© Roland Fichet

Le 20 août 2001 vers 18h, je sors de l’aéroport de Lomé, capitale du Togo : je fais mes premiers pas sur la terre d’Afrique subsaharienne, je hume l’air sur le parking devant l’aéroport. Un Togolais d’une trentaine d’années aux cheveux crépus et au maillot vert de basketteur - n°84- m’aborde. Épinglé sur son maillot vert un badge rectangle, sur le badge trois lettres - S.O.S. - et un petit mot qui a de l’ambition : Tout. Donc affichée sur la poitrine cette affirmation sans nuances : « S.O.S. tout ». Premier message. J’apprécie l’ampleur de la proposition que me fait l’Afrique. Un brin énigmatique quand même la formule. Ca veut dire quoi je demande au gaillard « S.O.S. tout » ça veut dire quoi ? « Si tu as un problème, n’importe quel problème, je suis là, voilà. »
C’est sa réponse. Et il ajoute : « Je voudrais parler avec toi. » Le lendemain nous déambulons dans Lomé, j’achète des bricoles, un drap, du petit matériel, du poisson grillé, je pose aux femmes des questions sur les coupures qui zèbrent leur visage, elles m’expliquent la « coutume », sourient, rient.
Justin Taylor de Medeiros est un bon compagnon de déambulation. (Hé oui le zonard « S.O.S. tout » porte un nom de seigneur. Un bout de la terrible histoire des Africains de cette côte du Golfe de Guinée est lové dans ce nom.) Nous circulons, fluides, dans Lomé, nous poussons jusqu’à l’océan, nous marchons sur la plage, Justin Taylor de Medeiros parle de sa condition d’homme. Beaucoup de mots roulent dans sa bouche : confiance, dignité, valeur. Quelquefois il emploie le mot littérature, il doute de bien des choses, se demande ce que lui veut la religion, n’aime pas les messes qui, dit-il, vident les gens de ce qu’ils sont, évoque les morts de sa famille, la mort de son père, de son frère aîné. Il cite une phrase récente de sa mère, à lui adressée, une phrase qui l’a frappé, une de ces phrases inouïes qui quelquefois sortent de la bouche d’une mère, qu’une mère lâche à son fils et qu’ensuite le fils remue au fond de lui-même : « Toi que j’ai mis au monde pourquoi es-tu si serré en toi ? »

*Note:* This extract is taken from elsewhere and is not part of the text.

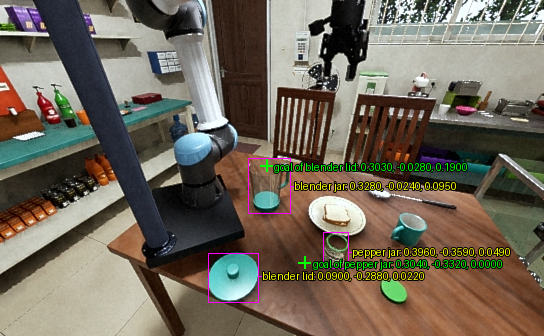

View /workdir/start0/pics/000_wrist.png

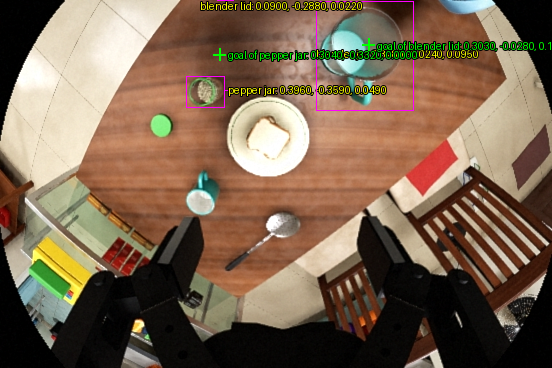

Dernière confidence de Justin avant que nous nous quittions : « Quelquefois je marche longtemps, longtemps, je sors de Lomé, je cours dans la petite brousse, ça me soulage. » Ce jour-là nous n’avons pas couru dans la petite brousse, Justin et moi. Je lui ai demandé : « Est-ce que je peux t’offrir quelque chose ? » Il m’a répondu : « J’aimerais bien que tu me donnes ton blue-jean. »

J’espère que mon blue-jean court avec toi dans la petite brousse, Justin. Quelquefois je crois le reconnaître, ce blue-jean, sur les fesses d’un Africain crépu, au Niger, au Burkina, au Bénin, au Cameroun… J’imagine l’histoire d’un blue-jean qu’on s’offre après une belle journée de palabres, d’un pantalon de toile qui marche en Afrique, qui saute d’un corps à l’autre, qui passe les frontières…

Merci à toi, Justin, en une journée tu as déposé en moi une Afrique vibrante, humaine, secouée de rêves et de désirs, une Afrique physique et métaphysique. Bon vent, Justin Taylor de Medeiros.